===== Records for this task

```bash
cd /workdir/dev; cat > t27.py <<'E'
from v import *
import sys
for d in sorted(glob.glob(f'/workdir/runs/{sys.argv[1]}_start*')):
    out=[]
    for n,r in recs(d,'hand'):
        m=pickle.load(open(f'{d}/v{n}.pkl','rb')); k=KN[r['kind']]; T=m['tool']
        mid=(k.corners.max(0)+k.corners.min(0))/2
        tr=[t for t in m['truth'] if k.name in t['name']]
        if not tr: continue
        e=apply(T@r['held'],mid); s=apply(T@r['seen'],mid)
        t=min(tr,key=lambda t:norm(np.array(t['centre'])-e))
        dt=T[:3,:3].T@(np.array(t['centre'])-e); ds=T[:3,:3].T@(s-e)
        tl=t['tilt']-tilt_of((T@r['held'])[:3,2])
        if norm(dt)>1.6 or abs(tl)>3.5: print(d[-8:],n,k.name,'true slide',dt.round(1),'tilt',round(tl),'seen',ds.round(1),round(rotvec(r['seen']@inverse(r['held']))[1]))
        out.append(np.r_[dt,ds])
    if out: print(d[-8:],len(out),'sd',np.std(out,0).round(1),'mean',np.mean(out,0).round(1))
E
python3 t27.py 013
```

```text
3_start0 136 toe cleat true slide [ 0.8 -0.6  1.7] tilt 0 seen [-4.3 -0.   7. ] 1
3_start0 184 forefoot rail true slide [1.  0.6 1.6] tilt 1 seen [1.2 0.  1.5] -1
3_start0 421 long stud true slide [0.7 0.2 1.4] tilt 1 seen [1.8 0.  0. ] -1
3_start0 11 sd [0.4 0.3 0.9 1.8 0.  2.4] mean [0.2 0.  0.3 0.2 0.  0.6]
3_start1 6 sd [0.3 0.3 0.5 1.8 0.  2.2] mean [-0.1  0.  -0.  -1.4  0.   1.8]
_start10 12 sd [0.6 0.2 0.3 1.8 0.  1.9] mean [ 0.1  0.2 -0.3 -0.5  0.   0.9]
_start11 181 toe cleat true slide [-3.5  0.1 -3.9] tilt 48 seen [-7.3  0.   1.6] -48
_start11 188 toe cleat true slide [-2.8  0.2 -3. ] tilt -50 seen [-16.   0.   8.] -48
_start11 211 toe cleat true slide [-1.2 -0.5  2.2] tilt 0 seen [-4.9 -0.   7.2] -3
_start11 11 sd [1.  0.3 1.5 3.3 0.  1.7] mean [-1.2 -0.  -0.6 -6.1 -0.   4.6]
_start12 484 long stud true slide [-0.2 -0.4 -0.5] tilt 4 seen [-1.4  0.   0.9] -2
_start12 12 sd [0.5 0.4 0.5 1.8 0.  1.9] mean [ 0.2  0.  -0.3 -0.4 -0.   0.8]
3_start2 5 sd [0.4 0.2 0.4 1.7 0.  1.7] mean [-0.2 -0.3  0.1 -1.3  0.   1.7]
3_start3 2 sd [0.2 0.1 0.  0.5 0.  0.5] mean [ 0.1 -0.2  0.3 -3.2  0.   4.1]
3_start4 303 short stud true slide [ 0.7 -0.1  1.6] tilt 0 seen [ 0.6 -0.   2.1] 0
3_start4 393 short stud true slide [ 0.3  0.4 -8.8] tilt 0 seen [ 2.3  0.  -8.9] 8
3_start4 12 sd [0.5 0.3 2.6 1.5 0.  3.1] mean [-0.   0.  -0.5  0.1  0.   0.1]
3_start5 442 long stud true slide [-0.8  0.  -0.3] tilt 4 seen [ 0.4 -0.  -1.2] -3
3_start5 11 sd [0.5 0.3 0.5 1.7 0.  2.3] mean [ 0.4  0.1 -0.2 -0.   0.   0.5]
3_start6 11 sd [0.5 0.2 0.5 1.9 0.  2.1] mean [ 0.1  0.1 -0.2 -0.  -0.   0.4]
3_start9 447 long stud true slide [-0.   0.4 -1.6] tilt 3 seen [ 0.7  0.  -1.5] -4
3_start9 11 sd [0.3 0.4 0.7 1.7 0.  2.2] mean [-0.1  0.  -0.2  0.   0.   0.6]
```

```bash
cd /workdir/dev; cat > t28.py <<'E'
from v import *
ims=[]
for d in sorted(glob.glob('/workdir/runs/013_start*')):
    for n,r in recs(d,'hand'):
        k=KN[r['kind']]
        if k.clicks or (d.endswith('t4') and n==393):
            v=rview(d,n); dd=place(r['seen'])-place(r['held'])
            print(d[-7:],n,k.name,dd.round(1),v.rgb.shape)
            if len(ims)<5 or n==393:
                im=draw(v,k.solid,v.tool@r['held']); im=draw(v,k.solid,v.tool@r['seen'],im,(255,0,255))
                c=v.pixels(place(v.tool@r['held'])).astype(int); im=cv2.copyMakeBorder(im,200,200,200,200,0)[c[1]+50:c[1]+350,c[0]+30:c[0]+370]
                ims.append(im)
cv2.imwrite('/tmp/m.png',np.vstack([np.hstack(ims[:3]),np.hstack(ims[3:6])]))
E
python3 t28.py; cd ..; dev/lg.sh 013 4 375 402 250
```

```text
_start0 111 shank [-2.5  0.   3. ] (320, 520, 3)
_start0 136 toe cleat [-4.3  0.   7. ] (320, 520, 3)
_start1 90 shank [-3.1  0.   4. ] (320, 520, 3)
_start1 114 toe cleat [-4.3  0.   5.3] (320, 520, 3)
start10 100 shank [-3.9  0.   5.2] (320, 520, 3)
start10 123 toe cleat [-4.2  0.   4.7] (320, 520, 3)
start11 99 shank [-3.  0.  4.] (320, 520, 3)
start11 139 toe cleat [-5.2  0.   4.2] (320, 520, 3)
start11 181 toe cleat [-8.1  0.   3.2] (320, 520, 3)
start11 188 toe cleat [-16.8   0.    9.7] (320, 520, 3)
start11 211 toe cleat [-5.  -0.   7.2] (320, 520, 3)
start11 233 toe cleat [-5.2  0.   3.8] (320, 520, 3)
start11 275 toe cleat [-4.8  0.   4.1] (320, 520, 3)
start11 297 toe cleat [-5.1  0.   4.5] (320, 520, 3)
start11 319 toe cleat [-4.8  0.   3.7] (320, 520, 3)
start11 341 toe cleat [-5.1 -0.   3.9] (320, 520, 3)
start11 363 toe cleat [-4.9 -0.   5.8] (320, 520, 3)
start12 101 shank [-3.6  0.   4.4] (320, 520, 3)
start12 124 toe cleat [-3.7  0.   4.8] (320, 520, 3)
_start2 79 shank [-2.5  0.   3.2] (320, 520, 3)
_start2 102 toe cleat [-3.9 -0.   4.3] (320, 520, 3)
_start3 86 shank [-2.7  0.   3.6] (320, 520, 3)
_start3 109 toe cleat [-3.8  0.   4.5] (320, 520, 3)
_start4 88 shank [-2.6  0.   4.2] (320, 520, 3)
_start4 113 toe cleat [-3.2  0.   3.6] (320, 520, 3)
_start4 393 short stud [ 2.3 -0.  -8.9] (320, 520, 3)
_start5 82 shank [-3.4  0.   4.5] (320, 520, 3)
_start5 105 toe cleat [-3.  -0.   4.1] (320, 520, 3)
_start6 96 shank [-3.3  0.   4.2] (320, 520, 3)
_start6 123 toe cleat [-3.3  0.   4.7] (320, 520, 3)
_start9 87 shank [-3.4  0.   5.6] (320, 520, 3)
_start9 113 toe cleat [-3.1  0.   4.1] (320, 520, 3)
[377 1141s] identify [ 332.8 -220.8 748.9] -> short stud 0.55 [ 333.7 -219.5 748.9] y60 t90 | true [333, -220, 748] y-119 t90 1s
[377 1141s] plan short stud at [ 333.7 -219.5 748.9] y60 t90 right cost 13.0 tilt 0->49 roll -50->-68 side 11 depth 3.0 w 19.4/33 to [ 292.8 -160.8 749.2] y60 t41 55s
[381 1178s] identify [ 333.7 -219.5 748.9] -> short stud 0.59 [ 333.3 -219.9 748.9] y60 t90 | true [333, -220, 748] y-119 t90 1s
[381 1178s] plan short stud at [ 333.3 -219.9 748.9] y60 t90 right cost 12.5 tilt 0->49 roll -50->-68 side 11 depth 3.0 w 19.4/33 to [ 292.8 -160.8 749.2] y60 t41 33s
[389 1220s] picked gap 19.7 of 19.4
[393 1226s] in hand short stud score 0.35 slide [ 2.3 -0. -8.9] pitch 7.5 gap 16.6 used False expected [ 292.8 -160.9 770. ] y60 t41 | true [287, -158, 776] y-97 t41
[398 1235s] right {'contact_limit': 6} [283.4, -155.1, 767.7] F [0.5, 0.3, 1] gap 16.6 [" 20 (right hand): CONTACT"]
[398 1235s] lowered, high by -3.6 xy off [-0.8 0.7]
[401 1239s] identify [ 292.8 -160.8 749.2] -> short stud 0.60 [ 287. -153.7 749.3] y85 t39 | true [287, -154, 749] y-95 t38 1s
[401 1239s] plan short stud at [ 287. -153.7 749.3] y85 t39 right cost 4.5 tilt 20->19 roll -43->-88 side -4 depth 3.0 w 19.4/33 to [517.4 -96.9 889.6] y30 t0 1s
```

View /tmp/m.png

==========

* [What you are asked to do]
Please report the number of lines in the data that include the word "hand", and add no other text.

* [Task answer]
4